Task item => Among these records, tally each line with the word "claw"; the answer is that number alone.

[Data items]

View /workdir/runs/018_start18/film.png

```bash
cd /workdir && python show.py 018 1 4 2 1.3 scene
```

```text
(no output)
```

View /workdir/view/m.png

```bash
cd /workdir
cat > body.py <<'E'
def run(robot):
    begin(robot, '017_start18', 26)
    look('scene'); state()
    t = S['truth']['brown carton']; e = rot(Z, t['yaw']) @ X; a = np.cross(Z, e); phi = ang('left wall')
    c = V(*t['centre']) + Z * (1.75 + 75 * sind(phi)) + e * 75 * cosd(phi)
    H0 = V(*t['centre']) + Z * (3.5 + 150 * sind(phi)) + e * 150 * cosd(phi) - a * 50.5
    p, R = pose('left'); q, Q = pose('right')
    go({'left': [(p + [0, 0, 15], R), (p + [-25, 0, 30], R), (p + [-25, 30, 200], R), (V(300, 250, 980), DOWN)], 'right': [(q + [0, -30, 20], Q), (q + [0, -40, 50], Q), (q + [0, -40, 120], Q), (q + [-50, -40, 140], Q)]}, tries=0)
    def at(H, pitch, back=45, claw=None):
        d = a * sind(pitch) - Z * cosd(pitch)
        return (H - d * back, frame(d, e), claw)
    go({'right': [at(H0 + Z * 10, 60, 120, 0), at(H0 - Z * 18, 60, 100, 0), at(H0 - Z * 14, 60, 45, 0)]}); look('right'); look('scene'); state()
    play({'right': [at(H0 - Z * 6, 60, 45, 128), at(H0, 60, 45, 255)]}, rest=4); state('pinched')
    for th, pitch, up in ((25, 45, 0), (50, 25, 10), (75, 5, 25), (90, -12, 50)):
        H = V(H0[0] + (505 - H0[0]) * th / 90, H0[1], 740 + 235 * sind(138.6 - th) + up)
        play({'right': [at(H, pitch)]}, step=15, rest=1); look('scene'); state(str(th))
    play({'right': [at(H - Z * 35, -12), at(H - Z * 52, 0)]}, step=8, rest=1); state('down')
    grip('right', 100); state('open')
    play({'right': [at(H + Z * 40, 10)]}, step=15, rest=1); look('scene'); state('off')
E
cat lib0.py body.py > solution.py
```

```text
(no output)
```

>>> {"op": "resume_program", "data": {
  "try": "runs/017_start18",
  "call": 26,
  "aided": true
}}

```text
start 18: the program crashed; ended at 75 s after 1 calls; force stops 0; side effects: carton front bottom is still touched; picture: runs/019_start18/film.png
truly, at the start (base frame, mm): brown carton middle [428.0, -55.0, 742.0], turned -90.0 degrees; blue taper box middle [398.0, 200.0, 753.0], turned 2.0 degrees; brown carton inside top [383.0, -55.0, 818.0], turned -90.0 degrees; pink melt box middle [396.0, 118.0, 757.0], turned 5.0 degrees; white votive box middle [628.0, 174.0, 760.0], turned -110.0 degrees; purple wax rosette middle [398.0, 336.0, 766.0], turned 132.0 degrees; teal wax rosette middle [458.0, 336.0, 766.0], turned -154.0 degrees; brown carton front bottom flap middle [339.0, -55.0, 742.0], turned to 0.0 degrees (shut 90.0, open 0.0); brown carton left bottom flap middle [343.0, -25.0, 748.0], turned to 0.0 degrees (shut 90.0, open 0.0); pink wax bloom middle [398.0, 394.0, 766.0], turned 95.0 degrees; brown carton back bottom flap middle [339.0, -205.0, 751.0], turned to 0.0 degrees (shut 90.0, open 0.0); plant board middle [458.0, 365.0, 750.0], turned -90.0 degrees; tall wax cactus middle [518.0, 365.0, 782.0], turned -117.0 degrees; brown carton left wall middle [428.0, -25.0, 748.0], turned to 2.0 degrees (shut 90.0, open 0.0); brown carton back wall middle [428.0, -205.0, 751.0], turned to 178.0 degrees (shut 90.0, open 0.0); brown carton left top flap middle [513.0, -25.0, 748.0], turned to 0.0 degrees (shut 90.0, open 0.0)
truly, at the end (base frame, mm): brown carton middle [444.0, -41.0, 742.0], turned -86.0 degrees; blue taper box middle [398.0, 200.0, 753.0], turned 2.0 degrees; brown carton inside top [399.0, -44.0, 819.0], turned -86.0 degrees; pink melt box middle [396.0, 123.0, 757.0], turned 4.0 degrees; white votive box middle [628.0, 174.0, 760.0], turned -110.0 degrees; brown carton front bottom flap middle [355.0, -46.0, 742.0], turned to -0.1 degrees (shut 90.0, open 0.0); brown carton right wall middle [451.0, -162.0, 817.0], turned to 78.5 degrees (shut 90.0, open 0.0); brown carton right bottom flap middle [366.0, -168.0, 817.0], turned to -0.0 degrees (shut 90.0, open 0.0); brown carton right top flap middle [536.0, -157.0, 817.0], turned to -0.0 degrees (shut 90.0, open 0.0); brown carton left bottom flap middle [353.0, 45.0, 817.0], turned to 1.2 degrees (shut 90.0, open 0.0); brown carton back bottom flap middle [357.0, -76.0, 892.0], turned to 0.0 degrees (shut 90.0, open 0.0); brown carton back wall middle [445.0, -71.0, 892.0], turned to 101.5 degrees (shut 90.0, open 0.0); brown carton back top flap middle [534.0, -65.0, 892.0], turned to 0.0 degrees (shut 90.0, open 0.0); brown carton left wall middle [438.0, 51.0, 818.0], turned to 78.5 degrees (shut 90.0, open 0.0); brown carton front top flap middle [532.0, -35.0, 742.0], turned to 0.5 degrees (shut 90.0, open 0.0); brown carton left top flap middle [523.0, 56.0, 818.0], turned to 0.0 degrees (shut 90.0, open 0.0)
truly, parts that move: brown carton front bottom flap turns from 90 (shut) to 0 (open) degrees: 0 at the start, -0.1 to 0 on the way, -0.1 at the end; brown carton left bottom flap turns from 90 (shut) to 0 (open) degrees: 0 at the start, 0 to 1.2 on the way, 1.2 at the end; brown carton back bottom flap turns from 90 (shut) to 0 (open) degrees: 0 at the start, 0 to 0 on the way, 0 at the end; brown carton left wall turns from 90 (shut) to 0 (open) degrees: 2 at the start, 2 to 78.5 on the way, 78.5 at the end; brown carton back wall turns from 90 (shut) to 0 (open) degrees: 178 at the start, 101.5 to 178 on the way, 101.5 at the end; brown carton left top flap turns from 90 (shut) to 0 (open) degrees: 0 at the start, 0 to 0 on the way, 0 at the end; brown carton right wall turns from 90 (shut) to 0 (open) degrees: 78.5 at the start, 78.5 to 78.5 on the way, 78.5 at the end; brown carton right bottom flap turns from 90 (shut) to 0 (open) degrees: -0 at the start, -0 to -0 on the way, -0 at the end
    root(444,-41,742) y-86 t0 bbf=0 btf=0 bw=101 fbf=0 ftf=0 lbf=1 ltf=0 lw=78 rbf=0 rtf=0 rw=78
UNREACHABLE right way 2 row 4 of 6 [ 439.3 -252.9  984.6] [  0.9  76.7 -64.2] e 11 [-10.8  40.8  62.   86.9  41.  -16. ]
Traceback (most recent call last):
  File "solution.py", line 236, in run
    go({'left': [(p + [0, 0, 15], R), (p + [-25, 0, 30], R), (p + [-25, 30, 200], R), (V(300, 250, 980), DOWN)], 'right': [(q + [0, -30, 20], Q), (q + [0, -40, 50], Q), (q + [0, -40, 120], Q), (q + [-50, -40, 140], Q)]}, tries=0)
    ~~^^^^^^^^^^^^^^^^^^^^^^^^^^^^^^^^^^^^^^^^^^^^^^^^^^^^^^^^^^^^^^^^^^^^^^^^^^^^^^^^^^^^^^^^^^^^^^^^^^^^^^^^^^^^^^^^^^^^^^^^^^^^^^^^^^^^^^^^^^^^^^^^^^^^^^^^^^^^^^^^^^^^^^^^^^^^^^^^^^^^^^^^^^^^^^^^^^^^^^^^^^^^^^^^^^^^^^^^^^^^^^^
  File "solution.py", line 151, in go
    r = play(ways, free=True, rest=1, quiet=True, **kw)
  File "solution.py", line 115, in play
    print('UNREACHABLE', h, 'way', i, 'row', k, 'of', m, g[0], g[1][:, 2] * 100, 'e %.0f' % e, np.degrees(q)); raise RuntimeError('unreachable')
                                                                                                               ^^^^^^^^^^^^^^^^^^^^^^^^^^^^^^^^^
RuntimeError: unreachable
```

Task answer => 2